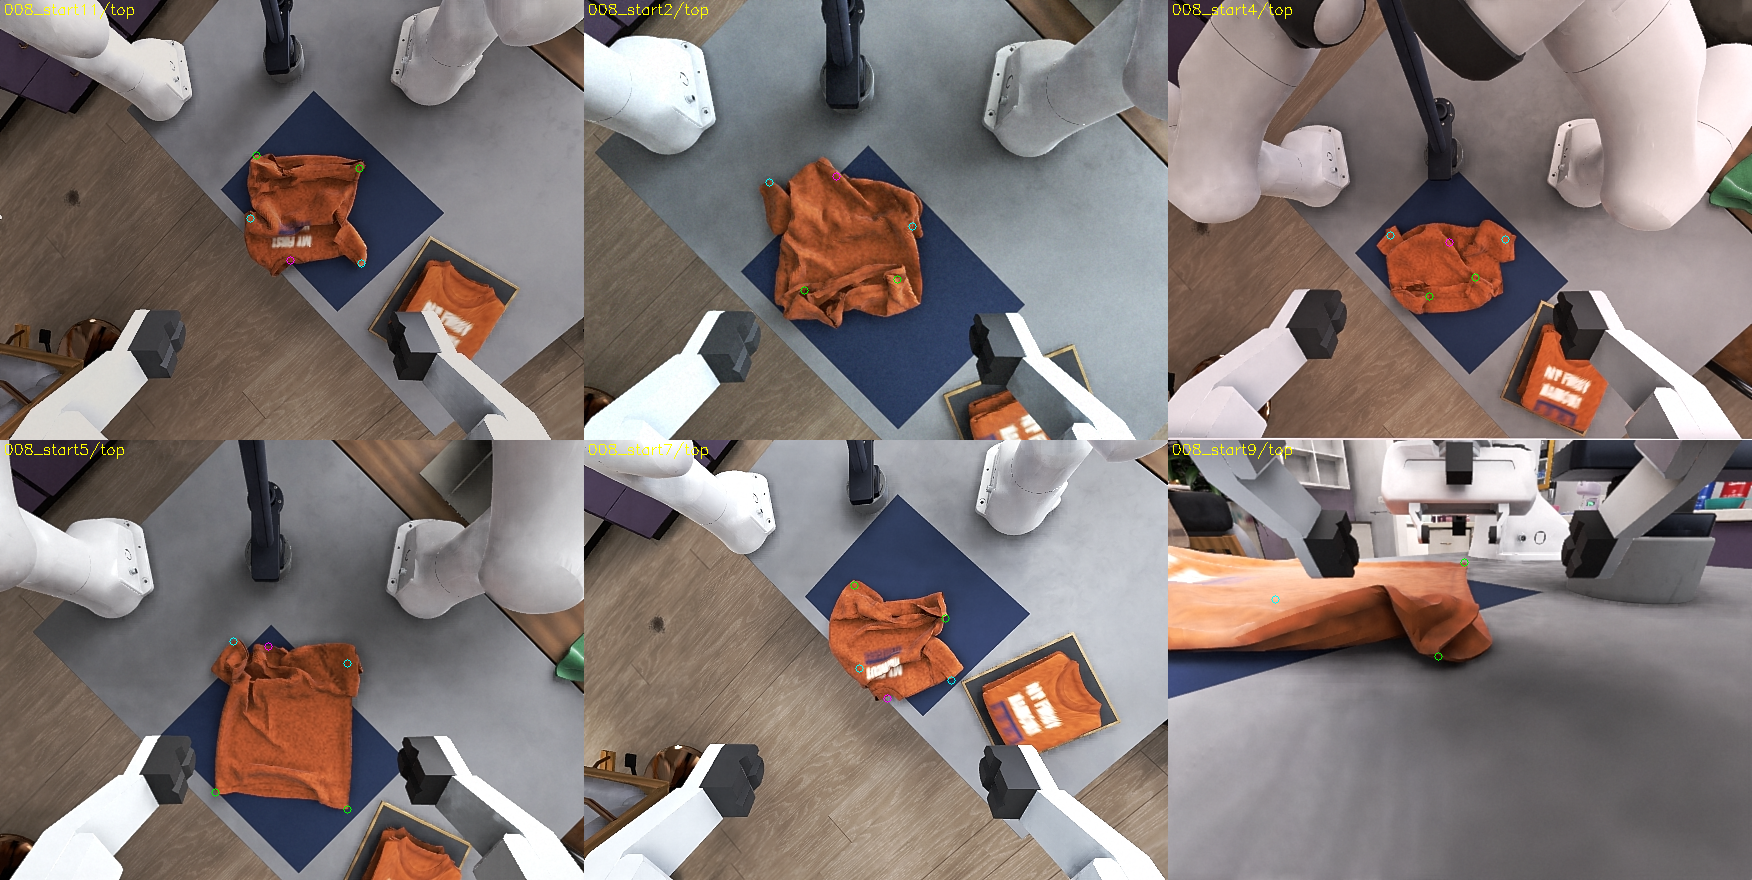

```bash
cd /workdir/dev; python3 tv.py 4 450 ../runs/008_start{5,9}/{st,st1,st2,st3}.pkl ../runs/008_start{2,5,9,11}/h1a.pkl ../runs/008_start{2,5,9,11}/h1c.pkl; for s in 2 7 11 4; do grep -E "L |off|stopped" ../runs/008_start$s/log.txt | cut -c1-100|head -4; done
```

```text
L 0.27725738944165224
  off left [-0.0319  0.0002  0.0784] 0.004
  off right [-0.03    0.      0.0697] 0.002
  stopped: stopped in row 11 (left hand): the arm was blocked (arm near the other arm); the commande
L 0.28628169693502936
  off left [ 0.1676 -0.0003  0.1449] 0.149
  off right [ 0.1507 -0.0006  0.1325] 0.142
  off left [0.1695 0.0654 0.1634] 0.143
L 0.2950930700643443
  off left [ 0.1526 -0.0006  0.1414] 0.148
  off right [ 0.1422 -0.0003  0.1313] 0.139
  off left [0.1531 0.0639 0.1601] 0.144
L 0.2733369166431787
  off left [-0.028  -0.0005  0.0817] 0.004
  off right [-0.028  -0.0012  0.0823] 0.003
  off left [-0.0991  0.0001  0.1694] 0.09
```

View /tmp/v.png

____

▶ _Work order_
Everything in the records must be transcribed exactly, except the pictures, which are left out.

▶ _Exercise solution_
```bash
cd /workdir/dev; python3 tv.py 4 450 ../runs/008_start{5,9}/{st,st1,st2,st3}.pkl ../runs/008_start{2,5,9,11}/h1a.pkl ../runs/008_start{2,5,9,11}/h1c.pkl; for s in 2 7 11 4; do grep -E "L |off|stopped" ../runs/008_start$s/log.txt | cut -c1-100|head -4; done
```

```text
L 0.27725738944165224
  off left [-0.0319  0.0002  0.0784] 0.004
  off right [-0.03    0.      0.0697] 0.002
  stopped: stopped in row 11 (left hand): the arm was blocked (arm near the other arm); the commande
L 0.28628169693502936
  off left [ 0.1676 -0.0003  0.1449] 0.149
  off right [ 0.1507 -0.0006  0.1325] 0.142
  off left [0.1695 0.0654 0.1634] 0.143
L 0.2950930700643443
  off left [ 0.1526 -0.0006  0.1414] 0.148
  off right [ 0.1422 -0.0003  0.1313] 0.139
  off left [0.1531 0.0639 0.1601] 0.144
L 0.2733369166431787
  off left [-0.028  -0.0005  0.0817] 0.004
  off right [-0.028  -0.0012  0.0823] 0.003
  off left [-0.0991  0.0001  0.1694] 0.09
```

View /tmp/v.png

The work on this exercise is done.